My so called midlife crisis

art

A few weeks ago I was talking with a friend. He said I should write about my midlife crisis because then we could go on a book tour together and party. I have done things for less noble aims, and really many of my most important decisions in life has been made around parties, what parties I want to go to, what do I want to do when I get to said parties, and who will be at the parties. Similar to the line in Lawerence of Arabia:

Mr. Dryden: Lawrence, only two kinds of creature get fun in the desert: Bedouins and gods, and you’re neither. Take it from me, for ordinary men, it’s a burning, fiery furnace.
T.E. Lawrence: No, Dryden, it’s going to be fun.
Mr. Dryden: It is recognized that you have a funny sense of fun.

I have a particularly definition of fun… it does not align with the majority definition of fun. Most people would not want to go to my parties… and at this stage of my (mid) life crisis. I am really ok with that. I find that as a type of self selection that makes my life easier in determining and and with whom I want to spend my time.

Anyway … I pondered this notion of writing about my midlife crises and the subsequent book tour debauchery. My midlife crisis has gone internal somewhat because of covid, although bubbles up now and again and not terribly narratively exciting ways. But I was not super excited about the idea of writing about my midlife crisis.

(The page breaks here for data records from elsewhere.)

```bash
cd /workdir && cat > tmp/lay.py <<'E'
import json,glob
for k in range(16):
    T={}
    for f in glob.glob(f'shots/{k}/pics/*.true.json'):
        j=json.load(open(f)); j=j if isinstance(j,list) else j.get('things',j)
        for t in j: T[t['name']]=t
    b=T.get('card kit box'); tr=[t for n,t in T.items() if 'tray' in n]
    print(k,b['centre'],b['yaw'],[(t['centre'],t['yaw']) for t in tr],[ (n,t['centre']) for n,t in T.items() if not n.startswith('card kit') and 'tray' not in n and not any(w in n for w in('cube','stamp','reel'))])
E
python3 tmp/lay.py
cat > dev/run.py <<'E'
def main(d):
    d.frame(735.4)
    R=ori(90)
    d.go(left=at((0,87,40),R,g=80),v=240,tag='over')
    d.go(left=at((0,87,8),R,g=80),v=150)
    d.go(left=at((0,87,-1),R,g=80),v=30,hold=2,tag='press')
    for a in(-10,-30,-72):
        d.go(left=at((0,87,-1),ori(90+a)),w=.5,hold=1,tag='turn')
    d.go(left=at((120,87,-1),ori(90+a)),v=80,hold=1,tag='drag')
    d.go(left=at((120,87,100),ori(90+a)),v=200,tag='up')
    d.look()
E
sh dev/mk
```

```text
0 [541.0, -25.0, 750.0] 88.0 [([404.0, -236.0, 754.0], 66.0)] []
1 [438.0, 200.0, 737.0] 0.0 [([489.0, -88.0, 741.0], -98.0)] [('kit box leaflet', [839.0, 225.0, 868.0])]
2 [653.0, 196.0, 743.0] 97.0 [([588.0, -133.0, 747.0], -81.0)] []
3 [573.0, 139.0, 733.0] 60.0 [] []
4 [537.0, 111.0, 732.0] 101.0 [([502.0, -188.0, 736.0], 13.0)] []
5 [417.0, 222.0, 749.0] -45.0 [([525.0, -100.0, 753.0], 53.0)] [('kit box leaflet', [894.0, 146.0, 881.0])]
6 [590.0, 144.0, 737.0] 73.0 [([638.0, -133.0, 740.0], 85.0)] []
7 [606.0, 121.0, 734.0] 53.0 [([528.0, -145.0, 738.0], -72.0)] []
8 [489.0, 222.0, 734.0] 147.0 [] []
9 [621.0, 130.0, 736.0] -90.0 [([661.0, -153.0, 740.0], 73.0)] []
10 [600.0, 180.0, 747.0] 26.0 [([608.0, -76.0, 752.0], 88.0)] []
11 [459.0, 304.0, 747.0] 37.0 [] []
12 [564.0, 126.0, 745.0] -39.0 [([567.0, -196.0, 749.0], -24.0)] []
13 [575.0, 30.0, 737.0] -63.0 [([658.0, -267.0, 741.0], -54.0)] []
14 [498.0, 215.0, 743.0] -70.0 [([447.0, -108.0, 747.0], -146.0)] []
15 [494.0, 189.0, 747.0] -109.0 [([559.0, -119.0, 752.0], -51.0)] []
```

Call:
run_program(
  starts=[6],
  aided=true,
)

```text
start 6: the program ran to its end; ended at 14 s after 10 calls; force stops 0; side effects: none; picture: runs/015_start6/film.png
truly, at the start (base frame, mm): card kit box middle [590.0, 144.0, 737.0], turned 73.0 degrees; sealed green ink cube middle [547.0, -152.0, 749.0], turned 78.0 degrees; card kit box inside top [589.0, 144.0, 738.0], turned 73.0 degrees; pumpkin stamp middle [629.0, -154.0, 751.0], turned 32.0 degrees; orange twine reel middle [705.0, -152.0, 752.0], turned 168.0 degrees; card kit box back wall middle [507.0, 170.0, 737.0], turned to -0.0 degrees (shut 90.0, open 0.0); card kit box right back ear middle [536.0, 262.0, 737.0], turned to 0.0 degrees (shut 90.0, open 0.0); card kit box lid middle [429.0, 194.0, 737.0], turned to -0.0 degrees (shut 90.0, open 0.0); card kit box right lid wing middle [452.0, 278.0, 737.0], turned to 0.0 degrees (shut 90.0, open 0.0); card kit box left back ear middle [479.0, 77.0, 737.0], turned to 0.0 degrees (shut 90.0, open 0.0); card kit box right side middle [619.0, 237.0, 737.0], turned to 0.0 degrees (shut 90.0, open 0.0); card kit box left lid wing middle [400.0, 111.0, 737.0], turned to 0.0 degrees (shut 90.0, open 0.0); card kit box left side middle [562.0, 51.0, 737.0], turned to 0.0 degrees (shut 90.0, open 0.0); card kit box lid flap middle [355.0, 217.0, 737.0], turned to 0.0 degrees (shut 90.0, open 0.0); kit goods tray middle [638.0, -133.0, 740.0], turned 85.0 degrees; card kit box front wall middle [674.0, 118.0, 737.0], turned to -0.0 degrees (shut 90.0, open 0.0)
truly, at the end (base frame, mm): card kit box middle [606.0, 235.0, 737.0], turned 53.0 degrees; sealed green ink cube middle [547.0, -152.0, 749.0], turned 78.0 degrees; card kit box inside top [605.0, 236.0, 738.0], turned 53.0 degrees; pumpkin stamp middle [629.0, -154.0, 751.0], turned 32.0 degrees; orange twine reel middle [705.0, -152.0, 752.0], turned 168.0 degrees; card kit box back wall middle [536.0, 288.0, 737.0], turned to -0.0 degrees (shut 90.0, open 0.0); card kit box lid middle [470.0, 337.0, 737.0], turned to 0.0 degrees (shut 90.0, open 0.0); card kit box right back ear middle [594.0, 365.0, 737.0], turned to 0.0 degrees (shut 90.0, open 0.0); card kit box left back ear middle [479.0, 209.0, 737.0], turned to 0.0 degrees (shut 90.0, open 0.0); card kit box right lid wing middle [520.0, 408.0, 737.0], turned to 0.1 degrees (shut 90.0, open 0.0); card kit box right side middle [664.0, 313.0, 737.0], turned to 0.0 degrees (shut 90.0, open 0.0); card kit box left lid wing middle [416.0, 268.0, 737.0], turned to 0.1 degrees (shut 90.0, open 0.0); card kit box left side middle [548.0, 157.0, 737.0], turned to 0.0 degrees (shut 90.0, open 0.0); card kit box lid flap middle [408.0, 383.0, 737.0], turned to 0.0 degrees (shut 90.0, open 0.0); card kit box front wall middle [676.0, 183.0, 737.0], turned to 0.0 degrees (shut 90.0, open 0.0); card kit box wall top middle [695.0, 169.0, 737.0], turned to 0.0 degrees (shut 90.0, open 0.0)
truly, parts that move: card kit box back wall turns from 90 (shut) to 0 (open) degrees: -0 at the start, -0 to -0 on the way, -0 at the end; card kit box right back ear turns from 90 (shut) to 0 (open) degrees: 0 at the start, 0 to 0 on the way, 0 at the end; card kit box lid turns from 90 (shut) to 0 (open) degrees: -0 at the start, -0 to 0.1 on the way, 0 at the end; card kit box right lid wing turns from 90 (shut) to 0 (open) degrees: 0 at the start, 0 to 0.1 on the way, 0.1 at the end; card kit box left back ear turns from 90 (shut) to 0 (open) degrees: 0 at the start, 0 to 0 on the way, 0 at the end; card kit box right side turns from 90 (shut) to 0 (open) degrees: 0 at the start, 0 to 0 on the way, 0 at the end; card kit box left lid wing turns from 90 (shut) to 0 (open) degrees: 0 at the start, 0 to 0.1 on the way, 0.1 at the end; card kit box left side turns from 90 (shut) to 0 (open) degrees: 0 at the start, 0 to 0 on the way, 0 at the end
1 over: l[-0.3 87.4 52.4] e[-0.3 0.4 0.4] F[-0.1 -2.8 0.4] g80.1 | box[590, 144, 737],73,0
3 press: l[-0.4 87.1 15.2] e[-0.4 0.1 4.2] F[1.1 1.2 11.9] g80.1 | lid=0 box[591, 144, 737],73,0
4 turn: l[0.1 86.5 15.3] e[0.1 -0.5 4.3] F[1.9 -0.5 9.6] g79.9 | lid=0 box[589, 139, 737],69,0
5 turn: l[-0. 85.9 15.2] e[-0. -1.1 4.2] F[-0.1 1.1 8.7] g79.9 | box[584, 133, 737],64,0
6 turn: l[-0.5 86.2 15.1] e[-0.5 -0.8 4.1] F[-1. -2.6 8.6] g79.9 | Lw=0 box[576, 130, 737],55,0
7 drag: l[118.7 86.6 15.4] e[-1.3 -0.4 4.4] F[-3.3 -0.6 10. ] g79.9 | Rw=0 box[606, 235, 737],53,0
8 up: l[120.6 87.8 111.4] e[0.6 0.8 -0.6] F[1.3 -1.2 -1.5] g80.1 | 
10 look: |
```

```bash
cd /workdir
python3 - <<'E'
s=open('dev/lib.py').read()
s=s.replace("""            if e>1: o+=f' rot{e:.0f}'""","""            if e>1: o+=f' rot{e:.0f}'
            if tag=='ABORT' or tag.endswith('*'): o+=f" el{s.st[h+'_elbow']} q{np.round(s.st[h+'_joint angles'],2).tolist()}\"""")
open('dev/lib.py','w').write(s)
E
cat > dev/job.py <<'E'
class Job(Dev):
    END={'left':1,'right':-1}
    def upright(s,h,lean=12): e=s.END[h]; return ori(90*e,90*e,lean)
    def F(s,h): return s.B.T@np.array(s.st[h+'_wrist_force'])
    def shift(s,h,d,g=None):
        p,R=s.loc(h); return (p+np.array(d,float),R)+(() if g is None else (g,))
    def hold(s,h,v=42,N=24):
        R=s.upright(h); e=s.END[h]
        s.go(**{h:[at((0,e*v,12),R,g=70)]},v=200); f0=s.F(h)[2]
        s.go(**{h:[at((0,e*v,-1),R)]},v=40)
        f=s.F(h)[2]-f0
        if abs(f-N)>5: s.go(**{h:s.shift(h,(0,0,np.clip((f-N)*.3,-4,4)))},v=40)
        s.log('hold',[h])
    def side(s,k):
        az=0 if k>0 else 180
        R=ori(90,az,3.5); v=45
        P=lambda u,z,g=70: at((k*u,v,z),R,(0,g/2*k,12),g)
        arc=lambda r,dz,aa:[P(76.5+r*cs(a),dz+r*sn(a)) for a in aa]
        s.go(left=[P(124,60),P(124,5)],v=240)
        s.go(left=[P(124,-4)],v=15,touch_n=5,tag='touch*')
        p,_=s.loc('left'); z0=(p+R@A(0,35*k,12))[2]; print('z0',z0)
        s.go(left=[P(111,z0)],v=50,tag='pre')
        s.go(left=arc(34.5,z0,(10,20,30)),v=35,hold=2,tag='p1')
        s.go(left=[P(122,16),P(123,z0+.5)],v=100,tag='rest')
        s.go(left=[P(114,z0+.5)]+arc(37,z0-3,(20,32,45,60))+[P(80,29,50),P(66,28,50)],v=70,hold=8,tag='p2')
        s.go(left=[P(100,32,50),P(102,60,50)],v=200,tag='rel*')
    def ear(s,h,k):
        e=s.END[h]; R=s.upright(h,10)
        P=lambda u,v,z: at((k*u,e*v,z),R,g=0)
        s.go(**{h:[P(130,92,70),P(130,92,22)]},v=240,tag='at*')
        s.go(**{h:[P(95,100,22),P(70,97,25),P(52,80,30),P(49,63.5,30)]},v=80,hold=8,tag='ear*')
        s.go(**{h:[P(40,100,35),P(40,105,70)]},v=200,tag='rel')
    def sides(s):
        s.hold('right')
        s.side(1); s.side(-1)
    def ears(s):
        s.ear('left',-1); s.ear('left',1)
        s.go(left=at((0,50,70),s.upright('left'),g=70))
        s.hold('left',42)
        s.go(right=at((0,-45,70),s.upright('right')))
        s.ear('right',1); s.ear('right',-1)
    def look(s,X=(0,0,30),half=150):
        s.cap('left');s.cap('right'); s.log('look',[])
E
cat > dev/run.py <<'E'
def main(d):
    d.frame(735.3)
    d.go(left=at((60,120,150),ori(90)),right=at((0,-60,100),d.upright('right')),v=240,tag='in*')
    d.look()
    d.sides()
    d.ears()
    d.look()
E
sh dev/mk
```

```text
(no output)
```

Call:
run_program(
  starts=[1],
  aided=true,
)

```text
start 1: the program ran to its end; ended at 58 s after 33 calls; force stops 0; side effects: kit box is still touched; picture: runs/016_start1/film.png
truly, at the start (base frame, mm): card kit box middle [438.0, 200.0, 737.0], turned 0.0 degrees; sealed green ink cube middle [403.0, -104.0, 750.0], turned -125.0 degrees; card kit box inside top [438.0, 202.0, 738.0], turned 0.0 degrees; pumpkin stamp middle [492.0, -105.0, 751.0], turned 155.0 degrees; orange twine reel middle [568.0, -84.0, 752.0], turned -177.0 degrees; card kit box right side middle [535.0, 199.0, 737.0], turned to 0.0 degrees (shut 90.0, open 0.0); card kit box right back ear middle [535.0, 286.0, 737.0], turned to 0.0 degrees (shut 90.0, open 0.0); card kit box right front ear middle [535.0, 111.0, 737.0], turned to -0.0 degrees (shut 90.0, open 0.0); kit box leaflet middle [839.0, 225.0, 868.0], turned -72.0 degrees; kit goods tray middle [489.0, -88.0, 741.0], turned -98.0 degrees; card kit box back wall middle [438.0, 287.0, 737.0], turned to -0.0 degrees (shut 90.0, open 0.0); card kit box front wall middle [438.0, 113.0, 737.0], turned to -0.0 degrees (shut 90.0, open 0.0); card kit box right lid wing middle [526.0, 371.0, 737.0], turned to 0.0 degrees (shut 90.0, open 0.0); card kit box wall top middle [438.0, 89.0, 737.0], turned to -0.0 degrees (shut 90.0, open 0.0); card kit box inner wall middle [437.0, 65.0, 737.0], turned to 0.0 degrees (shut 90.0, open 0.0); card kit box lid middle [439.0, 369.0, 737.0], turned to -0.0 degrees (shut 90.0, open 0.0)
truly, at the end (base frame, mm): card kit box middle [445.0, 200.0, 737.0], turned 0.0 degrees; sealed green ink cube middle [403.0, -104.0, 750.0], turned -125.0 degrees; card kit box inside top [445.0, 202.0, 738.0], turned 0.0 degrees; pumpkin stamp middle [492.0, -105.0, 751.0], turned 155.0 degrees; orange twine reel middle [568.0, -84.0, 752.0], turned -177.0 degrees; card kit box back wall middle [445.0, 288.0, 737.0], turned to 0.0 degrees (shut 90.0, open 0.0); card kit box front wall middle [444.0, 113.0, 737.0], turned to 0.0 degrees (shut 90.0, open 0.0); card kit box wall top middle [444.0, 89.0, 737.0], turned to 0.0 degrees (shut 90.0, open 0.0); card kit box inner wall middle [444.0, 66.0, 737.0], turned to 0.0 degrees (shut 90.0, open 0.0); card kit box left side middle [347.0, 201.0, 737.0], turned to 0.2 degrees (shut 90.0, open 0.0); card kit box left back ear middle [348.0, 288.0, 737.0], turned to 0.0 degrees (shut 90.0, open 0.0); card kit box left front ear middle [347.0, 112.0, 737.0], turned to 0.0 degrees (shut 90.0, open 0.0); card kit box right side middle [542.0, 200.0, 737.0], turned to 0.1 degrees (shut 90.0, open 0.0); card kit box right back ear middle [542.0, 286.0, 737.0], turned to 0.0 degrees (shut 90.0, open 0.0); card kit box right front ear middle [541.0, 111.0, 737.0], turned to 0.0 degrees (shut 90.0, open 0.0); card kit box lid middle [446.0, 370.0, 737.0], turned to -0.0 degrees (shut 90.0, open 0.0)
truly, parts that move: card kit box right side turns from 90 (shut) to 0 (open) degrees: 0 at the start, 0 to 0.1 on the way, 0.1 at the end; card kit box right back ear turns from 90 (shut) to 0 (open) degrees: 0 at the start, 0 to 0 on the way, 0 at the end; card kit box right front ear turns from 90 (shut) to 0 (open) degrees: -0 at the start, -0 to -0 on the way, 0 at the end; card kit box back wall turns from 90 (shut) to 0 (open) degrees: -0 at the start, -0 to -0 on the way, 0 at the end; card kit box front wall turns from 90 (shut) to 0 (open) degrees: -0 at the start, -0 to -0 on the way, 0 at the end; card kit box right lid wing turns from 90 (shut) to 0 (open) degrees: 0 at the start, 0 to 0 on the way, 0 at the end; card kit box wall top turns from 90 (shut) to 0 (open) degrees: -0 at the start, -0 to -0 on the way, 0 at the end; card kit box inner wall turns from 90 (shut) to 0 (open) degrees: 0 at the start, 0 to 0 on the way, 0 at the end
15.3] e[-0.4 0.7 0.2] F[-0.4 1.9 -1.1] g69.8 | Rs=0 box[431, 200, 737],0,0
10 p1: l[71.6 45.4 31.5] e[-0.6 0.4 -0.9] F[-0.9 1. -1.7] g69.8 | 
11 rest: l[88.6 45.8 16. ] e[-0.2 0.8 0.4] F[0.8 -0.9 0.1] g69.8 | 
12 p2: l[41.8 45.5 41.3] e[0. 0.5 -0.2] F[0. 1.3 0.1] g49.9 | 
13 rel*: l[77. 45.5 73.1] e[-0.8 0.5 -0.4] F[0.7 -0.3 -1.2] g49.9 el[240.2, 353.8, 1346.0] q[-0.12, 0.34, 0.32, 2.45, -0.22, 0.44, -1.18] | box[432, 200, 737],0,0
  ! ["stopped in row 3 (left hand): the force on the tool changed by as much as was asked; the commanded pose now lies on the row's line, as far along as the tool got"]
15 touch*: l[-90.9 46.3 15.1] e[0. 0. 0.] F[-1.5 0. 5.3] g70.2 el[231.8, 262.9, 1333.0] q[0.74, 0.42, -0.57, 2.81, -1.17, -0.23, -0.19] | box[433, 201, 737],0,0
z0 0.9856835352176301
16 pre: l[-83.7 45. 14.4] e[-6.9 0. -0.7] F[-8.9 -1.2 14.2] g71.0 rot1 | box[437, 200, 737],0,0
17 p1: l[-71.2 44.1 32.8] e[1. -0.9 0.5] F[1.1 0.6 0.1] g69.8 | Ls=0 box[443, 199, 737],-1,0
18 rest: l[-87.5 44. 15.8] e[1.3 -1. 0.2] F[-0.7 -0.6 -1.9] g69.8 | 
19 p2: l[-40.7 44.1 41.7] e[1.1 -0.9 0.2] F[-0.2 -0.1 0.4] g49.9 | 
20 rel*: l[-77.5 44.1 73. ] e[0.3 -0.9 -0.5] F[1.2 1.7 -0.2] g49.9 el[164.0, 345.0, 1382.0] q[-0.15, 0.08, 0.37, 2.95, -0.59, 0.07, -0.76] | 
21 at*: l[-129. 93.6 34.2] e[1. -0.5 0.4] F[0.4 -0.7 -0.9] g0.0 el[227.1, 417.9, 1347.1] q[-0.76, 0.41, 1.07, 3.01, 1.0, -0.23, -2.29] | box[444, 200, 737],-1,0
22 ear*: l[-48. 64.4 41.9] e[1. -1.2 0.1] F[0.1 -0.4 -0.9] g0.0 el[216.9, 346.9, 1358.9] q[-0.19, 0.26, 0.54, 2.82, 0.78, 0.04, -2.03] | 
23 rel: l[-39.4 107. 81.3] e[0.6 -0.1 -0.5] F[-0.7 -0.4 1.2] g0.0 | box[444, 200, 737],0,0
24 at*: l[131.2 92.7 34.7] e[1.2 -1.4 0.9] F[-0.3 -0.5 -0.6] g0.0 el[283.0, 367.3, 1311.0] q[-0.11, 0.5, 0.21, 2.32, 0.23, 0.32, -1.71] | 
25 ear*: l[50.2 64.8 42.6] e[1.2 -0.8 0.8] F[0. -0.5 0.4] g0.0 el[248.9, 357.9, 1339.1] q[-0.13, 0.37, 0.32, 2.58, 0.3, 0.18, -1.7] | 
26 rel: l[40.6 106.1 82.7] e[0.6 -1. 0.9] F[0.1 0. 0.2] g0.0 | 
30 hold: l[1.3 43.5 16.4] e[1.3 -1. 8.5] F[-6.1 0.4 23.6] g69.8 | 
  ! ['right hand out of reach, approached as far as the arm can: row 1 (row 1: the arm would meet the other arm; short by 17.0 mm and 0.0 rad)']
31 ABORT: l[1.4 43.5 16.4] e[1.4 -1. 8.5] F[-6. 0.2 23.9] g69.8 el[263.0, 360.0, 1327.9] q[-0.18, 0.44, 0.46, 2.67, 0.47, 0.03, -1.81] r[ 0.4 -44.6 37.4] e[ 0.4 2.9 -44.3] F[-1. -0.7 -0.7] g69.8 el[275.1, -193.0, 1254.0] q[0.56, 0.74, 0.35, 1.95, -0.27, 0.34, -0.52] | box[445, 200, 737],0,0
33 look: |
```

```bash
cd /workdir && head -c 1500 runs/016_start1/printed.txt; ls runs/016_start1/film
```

At first friends sympathetically assumed that it was because it was too painful. But really it was because it was too boring. I mean I have lived through my midlife crisis. For me it is done. I was saying if I was writing something I want to live in some fantastic world of my imagination or beautiful poetry not in like reinterpreted realism. This to me is boring.

To which my friend said that I should write about my midlife crisis as a fantasy novel. I actually think this is brilliant and hilarious. Granted, probably the readership of fantasy novels (or perhaps sci fi novels) are not interested in reading about this … it is not without precedent. Woman on the Edge of Time by Margie Piercy although not really about a midlife crisis is about a woman in middlish age.

Anyway I love this idea. Rather than a roman a clef fantasy story which seems so common (and also so masculine), what would it look like if a fantasy novel was about someone in a midlife crisis. What if Gandalf turning from grey to white was about individuation. What about Voldemort? Was the mists of avalon about this – I read it so long ago I don’t remember.